Seeing a snake on getting up in the morning on New Year's Day was interpreted as an indication of approaching death; if the snake falls on a man, it means severe sickness or serious misfortune ; if it falls behind a man, the omen was a good one ; if it falls on the right side, that he will be seized by a demon of sickness, whereas on the left side the omen was partly favorable, partly unfavorable. The interpretations vary again according to the month and the day of the month on which the incident occurs, so that once more the field is enlarged to almost limitless proportions.

A white dog entering a palace means siege of a city ; a yellow dog, that the palace will escape disaster; a dog of mixed colors, that the enemy will plunder the palace. Dogs barking at the gates prognosticate a pestilence, mad dogs the destruction of the city, howling dogs the overthrow of the city.

A falcon flying into a man's house means that his wife will die ; if the falcon carries off something from a man's house, that the man will die of a lingering disease ; if a bird builds its nest and lays its young in a man's house, at the entrance or in the court, the omen is unfavorable.
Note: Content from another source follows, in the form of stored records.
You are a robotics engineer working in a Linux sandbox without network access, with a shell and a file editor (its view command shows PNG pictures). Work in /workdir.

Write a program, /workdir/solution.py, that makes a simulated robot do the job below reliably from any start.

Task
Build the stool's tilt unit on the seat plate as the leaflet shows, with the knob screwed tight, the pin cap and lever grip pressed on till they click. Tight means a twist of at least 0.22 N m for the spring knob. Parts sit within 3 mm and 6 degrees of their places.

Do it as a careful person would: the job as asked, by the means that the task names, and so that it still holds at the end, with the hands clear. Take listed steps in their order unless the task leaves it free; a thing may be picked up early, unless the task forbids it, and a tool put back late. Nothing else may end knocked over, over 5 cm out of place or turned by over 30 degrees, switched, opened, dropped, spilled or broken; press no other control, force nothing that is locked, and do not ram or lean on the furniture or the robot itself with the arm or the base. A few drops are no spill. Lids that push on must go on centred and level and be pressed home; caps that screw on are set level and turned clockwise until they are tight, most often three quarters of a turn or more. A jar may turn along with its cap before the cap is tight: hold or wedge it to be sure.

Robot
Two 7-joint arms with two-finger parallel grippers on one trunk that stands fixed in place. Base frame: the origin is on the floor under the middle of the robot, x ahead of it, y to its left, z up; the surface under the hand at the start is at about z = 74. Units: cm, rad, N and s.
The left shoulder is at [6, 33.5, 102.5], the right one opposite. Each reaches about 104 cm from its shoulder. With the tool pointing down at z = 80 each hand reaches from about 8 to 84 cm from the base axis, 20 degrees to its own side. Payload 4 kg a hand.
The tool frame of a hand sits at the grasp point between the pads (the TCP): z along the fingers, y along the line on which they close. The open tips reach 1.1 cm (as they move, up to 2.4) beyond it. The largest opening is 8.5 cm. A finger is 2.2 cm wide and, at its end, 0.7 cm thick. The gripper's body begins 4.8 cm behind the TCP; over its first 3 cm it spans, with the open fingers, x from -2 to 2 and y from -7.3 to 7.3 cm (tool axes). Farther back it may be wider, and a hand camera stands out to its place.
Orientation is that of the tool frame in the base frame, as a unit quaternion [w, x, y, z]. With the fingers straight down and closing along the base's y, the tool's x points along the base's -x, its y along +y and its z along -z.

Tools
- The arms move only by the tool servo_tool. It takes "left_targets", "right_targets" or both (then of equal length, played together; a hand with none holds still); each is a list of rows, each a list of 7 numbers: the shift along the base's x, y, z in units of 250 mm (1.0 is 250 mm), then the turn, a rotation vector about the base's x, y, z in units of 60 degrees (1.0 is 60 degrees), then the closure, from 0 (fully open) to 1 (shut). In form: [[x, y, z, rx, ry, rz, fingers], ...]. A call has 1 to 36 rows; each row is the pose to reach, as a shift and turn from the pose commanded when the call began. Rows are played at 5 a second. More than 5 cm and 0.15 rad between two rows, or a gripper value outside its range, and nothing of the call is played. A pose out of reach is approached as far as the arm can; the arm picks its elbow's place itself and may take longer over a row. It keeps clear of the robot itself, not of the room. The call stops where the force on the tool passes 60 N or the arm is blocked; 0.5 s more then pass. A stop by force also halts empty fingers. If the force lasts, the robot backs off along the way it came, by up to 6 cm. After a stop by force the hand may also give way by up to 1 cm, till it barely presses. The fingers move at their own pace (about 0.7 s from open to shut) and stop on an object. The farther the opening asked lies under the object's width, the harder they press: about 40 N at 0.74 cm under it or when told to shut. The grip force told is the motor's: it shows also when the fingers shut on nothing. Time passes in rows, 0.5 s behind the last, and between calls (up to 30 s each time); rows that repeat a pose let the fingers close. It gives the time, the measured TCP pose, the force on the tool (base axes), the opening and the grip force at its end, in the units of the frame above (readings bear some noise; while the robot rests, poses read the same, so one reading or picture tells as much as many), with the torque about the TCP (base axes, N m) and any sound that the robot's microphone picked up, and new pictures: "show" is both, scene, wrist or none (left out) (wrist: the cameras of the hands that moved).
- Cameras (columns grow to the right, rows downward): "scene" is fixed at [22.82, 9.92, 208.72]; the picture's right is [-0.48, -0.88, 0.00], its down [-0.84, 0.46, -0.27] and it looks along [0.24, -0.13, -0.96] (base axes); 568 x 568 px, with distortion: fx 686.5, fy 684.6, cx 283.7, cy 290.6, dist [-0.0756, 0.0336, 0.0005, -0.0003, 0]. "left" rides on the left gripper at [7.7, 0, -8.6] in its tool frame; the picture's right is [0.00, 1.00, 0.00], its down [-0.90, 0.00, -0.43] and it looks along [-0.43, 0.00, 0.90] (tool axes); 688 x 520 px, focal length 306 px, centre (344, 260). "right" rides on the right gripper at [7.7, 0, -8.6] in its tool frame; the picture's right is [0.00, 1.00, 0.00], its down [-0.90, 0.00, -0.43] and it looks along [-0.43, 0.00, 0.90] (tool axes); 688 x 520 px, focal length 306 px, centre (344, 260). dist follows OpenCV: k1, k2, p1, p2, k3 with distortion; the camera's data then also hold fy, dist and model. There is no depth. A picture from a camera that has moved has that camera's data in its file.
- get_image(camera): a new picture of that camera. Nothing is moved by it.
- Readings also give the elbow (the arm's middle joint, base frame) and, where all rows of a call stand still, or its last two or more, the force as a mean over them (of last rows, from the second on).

These examples will suffice to illustrate the general character of the collections as well as the nature of the interpretations, based in part upon the same association of ideas which we encountered in the case of the other systems of divination, and in part no doubt on the record of what happened in the past when the sign in question was observed. In addition we must always allow a large leeway for fancy and the purely arbitrary factor, as well as the "academic" character of very many of the omens registered which probably never occurred, and are entered merely through the desire of the priests to be prepared for all possibilities and impossibilities.

Footnotes and references:

[1]:

For details see Jastrow, Religion Babyloniens und Assyrians, II, pp. 749-775.

[2]:

See examples in Jastrow, Religion Babyloniens und Assyriens, II, p. 955-958.